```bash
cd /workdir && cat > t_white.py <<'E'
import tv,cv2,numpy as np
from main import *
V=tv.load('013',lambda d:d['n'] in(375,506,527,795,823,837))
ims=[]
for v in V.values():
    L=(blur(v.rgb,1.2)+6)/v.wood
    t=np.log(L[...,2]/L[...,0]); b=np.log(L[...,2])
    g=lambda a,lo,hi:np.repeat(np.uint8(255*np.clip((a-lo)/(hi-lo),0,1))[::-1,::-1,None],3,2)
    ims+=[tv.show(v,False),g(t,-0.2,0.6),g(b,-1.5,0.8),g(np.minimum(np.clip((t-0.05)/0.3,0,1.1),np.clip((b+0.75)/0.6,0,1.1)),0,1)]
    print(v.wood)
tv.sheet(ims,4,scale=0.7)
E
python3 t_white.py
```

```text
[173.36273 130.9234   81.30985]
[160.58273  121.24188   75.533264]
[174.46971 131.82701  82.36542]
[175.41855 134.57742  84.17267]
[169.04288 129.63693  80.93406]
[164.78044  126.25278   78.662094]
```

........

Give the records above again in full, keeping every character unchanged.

```bash
cd /workdir && cat > t_white.py <<'E'
import tv,cv2,numpy as np
from main import *
V=tv.load('013',lambda d:d['n'] in(375,506,527,795,823,837))
ims=[]
for v in V.values():
    L=(blur(v.rgb,1.2)+6)/v.wood
    t=np.log(L[...,2]/L[...,0]); b=np.log(L[...,2])
    g=lambda a,lo,hi:np.repeat(np.uint8(255*np.clip((a-lo)/(hi-lo),0,1))[::-1,::-1,None],3,2)
    ims+=[tv.show(v,False),g(t,-0.2,0.6),g(b,-1.5,0.8),g(np.minimum(np.clip((t-0.05)/0.3,0,1.1),np.clip((b+0.75)/0.6,0,1.1)),0,1)]
    print(v.wood)
tv.sheet(ims,4,scale=0.7)
E
python3 t_white.py
```

```text
[173.36273 130.9234   81.30985]
[160.58273  121.24188   75.533264]
[174.46971 131.82701  82.36542]
[175.41855 134.57742  84.17267]
[169.04288 129.63693  80.93406]
[164.78044  126.25278   78.662094]
```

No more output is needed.